Per condurre il loro studio, il team di ricerca Cedars-Sinai ha reclutato 177 persone con prove confermate di una precedente infezione da SARS-CoV-2. Hanno confrontato i campioni di sangue di questi individui con campioni prelevati da persone sane prima della pandemia. Tutti quelli con infezione confermata da SARS-CoV-2 avevano livelli elevati di autoanticorpi. Alcuni degli autoanticorpi sono stati trovati anche in persone con malattie in cui il sistema immunitario attacca le proprie cellule sane, come il lupus e l’artrite reumatoide.

“Abbiamo trovato segnali di attività degli autoanticorpi che di solito sono collegati a infiammazioni croniche e lesioni che coinvolgono specifici sistemi di organi e tessuti come le articolazioni, la pelle e il sistema nervoso”, ha affermato Susan Cheng, MD, MPH, MMSc, ​​direttore dell’Istituto per la ricerca su Invecchiamento sano nel Dipartimento di Cardiologia dello Smidt Heart Institute e co-autore senior dello studio.

Alcuni degli autoanticorpi sono stati collegati a malattie autoimmuni che colpiscono tipicamente le donne più spesso degli uomini. In questo studio, tuttavia, gli uomini avevano un numero maggiore di autoanticorpi elevati rispetto alle donne.

“Da un lato, questa scoperta è paradossale dato che le condizioni autoimmuni sono solitamente più comuni nelle femmine”, ha detto Fert-Bober. “D’altra parte, è anche in qualche modo previsto, dato tutto ciò che sappiamo sul fatto che i maschi sono più vulnerabili alle forme più gravi di COVID-19”.
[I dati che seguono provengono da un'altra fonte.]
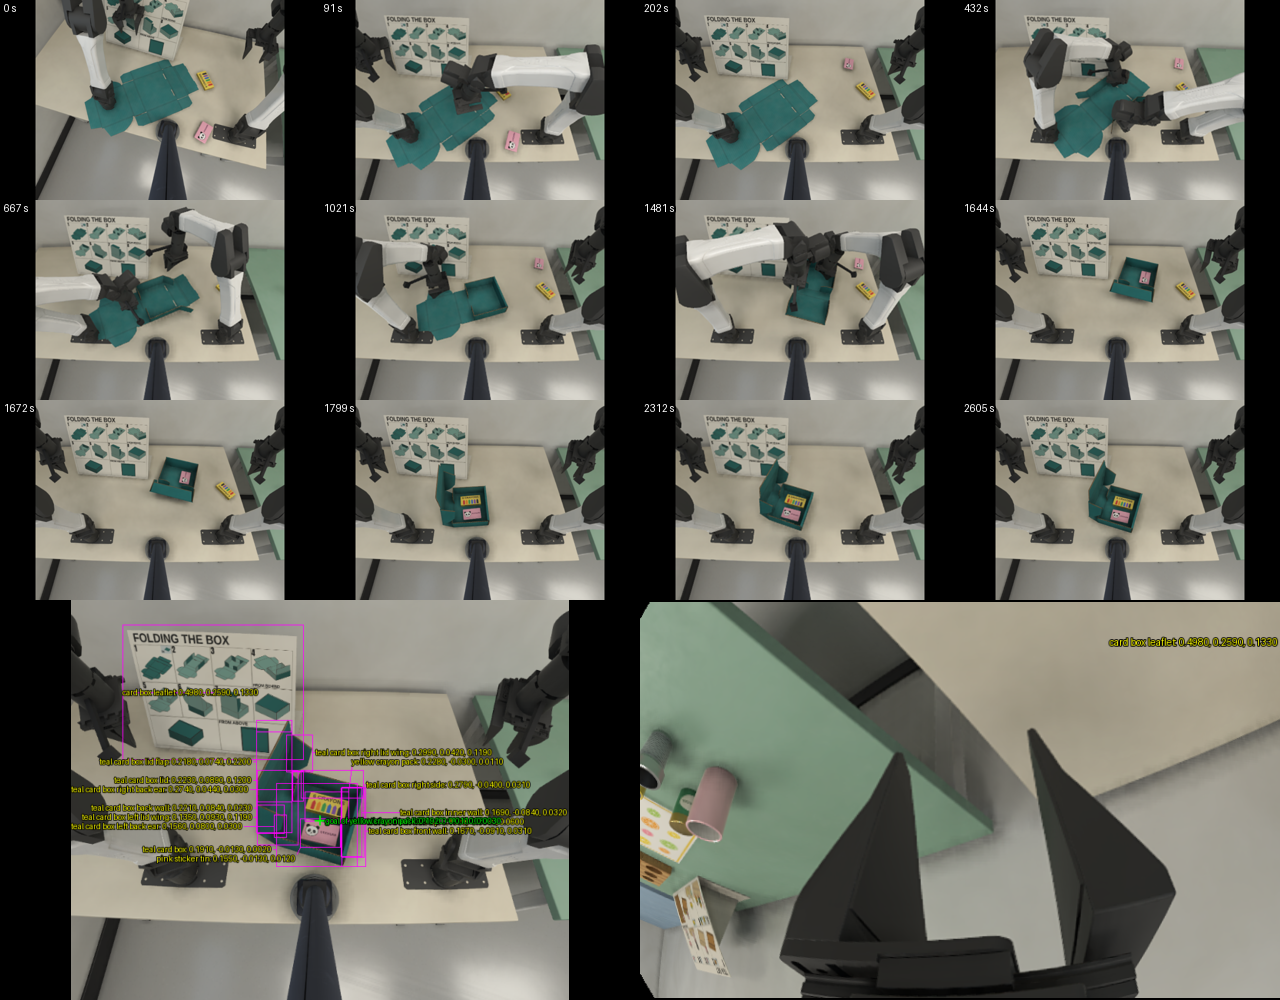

Il team di ricerca è interessato ad ampliare lo studio per cercare i tipi di autoanticorpi che possono essere presenti e persistono nelle persone con sintomi COVID-19 a lungo raggio. Poiché questo studio è stato condotto su persone infette prima dell’avvento dei vaccini, i ricercatori esamineranno anche se gli autoanticorpi vengono generati in modo simile nelle persone con infezioni rivoluzionarie.

“Se possiamo comprendere meglio queste risposte autoanticorpi e come l’infezione da SARS-CoV-2 innesca e guida queste risposte variabili, allora possiamo fare un passo avanti verso l’identificazione di modi per trattare e persino prevenire che questi effetti si sviluppino nelle persone a rischio”, ha detto Cheng.